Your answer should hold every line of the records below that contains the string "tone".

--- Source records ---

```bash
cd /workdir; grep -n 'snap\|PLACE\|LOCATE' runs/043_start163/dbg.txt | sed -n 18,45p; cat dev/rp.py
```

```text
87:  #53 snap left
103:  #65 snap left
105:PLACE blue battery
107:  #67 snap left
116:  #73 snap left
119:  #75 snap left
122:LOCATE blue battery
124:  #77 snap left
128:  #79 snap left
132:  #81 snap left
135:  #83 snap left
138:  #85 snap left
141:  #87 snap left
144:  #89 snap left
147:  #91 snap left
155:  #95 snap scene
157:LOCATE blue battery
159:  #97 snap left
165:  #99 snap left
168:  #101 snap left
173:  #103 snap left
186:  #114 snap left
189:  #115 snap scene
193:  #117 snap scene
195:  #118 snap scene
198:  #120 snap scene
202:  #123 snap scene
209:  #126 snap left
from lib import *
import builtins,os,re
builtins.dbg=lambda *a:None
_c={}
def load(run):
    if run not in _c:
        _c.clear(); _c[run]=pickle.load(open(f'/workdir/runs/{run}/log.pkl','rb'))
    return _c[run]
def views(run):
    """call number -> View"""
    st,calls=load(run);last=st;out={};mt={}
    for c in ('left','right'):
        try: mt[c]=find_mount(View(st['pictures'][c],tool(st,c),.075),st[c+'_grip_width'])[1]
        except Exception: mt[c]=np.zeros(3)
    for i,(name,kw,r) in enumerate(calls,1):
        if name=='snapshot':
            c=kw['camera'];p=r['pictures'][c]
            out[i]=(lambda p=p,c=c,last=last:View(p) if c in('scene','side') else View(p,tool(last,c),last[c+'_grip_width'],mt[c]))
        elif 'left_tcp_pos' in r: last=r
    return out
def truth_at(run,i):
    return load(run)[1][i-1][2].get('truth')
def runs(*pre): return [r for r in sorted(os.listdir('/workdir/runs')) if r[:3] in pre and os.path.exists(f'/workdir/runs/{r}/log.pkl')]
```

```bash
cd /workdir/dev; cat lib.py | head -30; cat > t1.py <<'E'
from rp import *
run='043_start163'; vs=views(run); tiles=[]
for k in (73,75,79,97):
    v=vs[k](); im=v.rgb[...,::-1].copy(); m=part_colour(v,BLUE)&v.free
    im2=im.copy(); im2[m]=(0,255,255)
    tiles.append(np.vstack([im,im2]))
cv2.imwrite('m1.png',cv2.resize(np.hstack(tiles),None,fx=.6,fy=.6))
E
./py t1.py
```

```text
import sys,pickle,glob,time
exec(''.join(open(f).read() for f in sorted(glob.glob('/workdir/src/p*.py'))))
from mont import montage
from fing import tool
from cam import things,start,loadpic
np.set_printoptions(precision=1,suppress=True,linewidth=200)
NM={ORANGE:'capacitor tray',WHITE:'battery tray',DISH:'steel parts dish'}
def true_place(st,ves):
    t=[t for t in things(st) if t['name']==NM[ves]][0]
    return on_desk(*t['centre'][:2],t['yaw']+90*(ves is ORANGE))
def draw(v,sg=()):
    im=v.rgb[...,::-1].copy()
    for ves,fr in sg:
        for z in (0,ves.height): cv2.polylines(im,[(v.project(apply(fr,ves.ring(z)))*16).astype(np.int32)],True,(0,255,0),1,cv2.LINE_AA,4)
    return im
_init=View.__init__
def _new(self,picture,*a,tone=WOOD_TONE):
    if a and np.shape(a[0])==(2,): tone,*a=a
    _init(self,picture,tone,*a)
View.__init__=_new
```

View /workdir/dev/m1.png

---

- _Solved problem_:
def _new(self,picture,*a,tone=WOOD_TONE):
    if a and np.shape(a[0])==(2,): tone,*a=a
    _init(self,picture,tone,*a)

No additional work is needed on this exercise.